È un mondiale traditore. Niente calcoli con l'Uruguay

La Costa Rica ha sconvolto tutti i pronostici. Contro la Celeste senza pensare al pareggio

È un mondiale traditore, capace di sorprenderti dietro ogni angolo. Mai fidarsi delle apparenze e nemmeno delle classifiche Fifa: la Costa Rica, posizione numero 28, ha sistemato prima Cavani e soci, poi ha sculacciato l'Italia e messo un piede nel territorio della gloria. A 6 punti ieri sera ha già raggiunto una storica qualificazione, festeggiata con tutto il popolo rimasto a casa. Non è stato un colpo di mano o un colpo di fortuna. Hanno vinto giocando a calcio, marcando un gol, reclamando un rigore, difendendo nella ripresa, con ordine e decisione senza concedere una sola occasione all'attacco azzurro a quel punto "indebolito" dai rinforzi giunti dalla panchina nella seconda frazione. Così la possibile cavalcata azzurra è diventata un calvario inatteso ed umiliante. E adesso per sbarcare agli ottavi ed evitare un'altra Corea, è diventato fondamentale l'ultimo turno, l'appuntamento di martedì prossimo con l'Uruguay che è nelle nostre identiche condizioni di punteggio, peggio solo come differenza reti. Perciò può bastare, calcoli alla mano, anche un pareggio per evitare il crac, il secondo consecutivo dopo quello in Sud Africa quattro anni prima. Guai a cullarsi su questa opzione, però. Risulterebbe un altro tragico errore dopo i tanti accumulati in un solo pomeriggio di afa e di sofferenza. Compreso il ct Prandelli destinato a finire sotto processo per le sue scelte. Scontate alcune (Buffon da far tornare tra i pali), discutibili altre, a cominciare dal ripescaggio di Thiago Motta. Ma davvero Verratti era così scarico da risultare improponibile per la seconda sfida del mondiale?

Pinto, il ct della Costa Rica, non è Hodgson.

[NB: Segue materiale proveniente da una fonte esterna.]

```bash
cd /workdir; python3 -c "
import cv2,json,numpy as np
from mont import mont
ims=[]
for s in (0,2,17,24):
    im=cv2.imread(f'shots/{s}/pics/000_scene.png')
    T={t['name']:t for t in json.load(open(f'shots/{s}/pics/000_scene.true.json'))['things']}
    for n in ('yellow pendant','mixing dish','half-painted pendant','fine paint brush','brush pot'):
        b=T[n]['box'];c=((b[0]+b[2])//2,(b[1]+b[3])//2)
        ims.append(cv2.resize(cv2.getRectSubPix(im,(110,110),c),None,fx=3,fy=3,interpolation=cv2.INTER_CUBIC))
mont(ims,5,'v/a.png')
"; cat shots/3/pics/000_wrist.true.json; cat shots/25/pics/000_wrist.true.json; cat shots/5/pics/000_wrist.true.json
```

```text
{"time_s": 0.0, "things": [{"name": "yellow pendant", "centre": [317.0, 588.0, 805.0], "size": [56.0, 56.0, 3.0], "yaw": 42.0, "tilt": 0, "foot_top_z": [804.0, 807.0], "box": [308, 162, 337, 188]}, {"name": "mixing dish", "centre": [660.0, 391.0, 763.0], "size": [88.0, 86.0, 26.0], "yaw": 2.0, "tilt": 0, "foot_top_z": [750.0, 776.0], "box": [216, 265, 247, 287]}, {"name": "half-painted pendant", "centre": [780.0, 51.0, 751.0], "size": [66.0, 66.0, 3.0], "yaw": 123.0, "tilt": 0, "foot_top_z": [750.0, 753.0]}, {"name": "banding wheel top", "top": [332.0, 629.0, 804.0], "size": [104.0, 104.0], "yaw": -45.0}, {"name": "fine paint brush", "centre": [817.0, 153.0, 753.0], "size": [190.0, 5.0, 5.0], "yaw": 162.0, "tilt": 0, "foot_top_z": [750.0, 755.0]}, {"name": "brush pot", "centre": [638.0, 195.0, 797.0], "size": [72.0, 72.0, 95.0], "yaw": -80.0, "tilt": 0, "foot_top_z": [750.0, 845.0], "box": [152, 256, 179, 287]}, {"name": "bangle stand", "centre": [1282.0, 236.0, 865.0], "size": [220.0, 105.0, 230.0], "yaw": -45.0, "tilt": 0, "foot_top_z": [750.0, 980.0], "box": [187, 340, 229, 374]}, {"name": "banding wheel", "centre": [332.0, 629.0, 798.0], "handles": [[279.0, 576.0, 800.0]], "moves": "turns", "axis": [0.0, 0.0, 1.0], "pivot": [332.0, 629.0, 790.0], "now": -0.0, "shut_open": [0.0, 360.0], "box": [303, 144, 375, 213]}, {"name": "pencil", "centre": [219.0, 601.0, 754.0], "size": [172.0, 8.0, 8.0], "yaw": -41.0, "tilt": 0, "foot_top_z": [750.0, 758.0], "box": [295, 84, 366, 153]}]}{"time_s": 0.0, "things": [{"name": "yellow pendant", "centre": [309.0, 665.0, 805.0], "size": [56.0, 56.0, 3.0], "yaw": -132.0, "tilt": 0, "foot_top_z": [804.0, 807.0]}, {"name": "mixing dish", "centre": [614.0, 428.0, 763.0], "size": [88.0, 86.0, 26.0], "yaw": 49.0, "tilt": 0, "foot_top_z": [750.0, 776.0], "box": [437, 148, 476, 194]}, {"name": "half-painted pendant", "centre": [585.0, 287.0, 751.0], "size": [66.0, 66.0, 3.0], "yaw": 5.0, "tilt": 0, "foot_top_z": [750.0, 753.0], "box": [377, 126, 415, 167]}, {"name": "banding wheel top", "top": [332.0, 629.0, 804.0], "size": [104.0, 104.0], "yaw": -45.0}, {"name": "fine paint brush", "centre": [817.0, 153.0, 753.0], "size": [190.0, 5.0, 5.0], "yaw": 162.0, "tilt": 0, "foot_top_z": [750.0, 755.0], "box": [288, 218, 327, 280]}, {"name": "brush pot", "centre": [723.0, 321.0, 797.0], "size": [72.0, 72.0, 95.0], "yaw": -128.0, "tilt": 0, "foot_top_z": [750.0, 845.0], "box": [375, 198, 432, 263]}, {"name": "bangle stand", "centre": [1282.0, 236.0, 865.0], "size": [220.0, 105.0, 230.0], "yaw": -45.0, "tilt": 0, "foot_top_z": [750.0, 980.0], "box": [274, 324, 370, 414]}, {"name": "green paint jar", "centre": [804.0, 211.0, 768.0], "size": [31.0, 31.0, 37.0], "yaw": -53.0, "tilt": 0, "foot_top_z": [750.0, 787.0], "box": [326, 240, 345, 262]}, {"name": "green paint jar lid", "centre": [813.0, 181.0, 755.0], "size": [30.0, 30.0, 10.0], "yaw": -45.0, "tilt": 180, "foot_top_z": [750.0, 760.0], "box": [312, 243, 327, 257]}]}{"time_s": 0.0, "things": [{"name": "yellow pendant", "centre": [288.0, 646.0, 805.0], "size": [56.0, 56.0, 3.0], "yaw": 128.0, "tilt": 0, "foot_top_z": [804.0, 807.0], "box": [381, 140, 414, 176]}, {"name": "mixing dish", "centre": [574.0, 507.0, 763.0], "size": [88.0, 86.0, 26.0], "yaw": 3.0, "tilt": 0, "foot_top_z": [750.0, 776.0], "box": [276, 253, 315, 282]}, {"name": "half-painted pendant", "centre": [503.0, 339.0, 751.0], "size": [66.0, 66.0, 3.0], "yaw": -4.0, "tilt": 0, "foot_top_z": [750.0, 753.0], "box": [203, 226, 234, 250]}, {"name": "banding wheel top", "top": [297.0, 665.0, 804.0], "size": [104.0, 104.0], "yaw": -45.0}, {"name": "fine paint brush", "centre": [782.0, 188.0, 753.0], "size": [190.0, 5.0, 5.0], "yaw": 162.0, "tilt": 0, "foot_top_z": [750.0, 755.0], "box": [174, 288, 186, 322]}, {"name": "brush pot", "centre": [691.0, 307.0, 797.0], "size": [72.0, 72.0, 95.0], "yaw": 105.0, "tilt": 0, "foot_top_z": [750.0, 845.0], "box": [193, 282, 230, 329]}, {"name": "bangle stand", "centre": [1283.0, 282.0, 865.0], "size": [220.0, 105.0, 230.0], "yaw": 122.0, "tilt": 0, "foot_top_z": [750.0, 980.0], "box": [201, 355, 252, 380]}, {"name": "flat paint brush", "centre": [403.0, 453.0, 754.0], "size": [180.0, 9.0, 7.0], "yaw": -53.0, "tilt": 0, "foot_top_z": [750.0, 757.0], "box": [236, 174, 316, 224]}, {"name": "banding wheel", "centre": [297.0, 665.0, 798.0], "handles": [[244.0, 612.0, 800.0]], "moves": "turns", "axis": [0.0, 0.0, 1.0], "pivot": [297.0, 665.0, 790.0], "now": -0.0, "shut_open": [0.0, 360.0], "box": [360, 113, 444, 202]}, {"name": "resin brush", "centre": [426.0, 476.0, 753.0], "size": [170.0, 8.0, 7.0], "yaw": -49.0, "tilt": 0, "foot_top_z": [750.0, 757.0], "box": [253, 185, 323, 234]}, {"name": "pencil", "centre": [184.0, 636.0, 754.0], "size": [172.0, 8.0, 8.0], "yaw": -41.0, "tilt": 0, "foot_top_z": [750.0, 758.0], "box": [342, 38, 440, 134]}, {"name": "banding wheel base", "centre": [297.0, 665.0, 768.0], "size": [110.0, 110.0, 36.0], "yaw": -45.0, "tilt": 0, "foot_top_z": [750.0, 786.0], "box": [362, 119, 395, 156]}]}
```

Invece di aspettare sotto casa l'Italia, ha provato a sorprenderla andando a braccare Pirlo e soci nella loro metà-campo. Non solo, ma per evitare che il tiki taka procurasse gli sbocchi in zona d'attacco, ha preso in contropiede Prandelli alzando la linea della difesa per far scattare la trappola del fuorigioco. Gliene sono riusciti 11, deve essere andato a scuola da Zeman. Ha rischiato l'osso del collo - i due lanci alla cieca di Pirlo per Balotelli nel primo tempo - e gli è andata bene perché nel calcio gli episodi sono decisivi. Mario ha sbagliato una, due volte, Ruiz invece no quando è spuntato quel pallone in fondo all'area che ha segnalato la prima incertezza di Buffon. D'accordo Pinto è uno studioso e un volpone del calcio ma sono state le clamorose differenze tra la prima e seconda Italia a scavare la buca sotto i piedi di Chiellini e Barzagli sul finire del primo tempo. L'elenco è sorprendente: 1) Thiago Motta, lento e macchinoso, ha fatto rimpiangere subito Verratti; 2) la percentuale dei passaggi completati dagli azzurri è passata dal record di qualche giorno fa (93,2%) al deficit di ieri, meno del 50% con una striscia di sfondoni, tutti conseguenza del pressing costaricano, per liberarsi in fretta della biglia hanno trovato spesso il rivale invece del sodale; 3) la catena di destra, che mise in crisi i leoni inglesi, Candreva più Abate al rientro, non ha mai funzionato in sinergia e con tempismo; 4) alla prima difficoltà il gruppo, coeso al debutto, si è disunito e ha perso tutte le sicurezze; 5) le correzioni dalla panchina, Cassano, Insigne e Cerci in sequenza, hanno modificato il disegno tattico ma non aggiunto neanche una vitamina: Insigne troppo acerbo, Cassano troppo defilato, Cerci troppo scontato nel dribbling uno contro uno. Solo Pirlo è stato Pirlo.

Si è spesso guardato intorno smarrito come per chiedersi: ma che fine han fatto De Rossi, Marchisio e Candreva? Già, spariti, come ingoiati dall'umidità di Recife, oltre che dalla cifra tecnica e dalla corsa della Costa Rica, anzi ricchissima di energie, nervose, insospettate, tradite solo all'intervallo per quella spinta in area di Chiellini su Campbell che ha trasformato Pinto e la sua panchina in un vulcano di proteste in piena attività. Se ne sono dette di tutti i colori, sfiorato il mischione. Hanno dimenticato negli spogliatoi la rabbia. Anche questo è un altro merito da appuntare come medaglia sulla maglia dei rivali.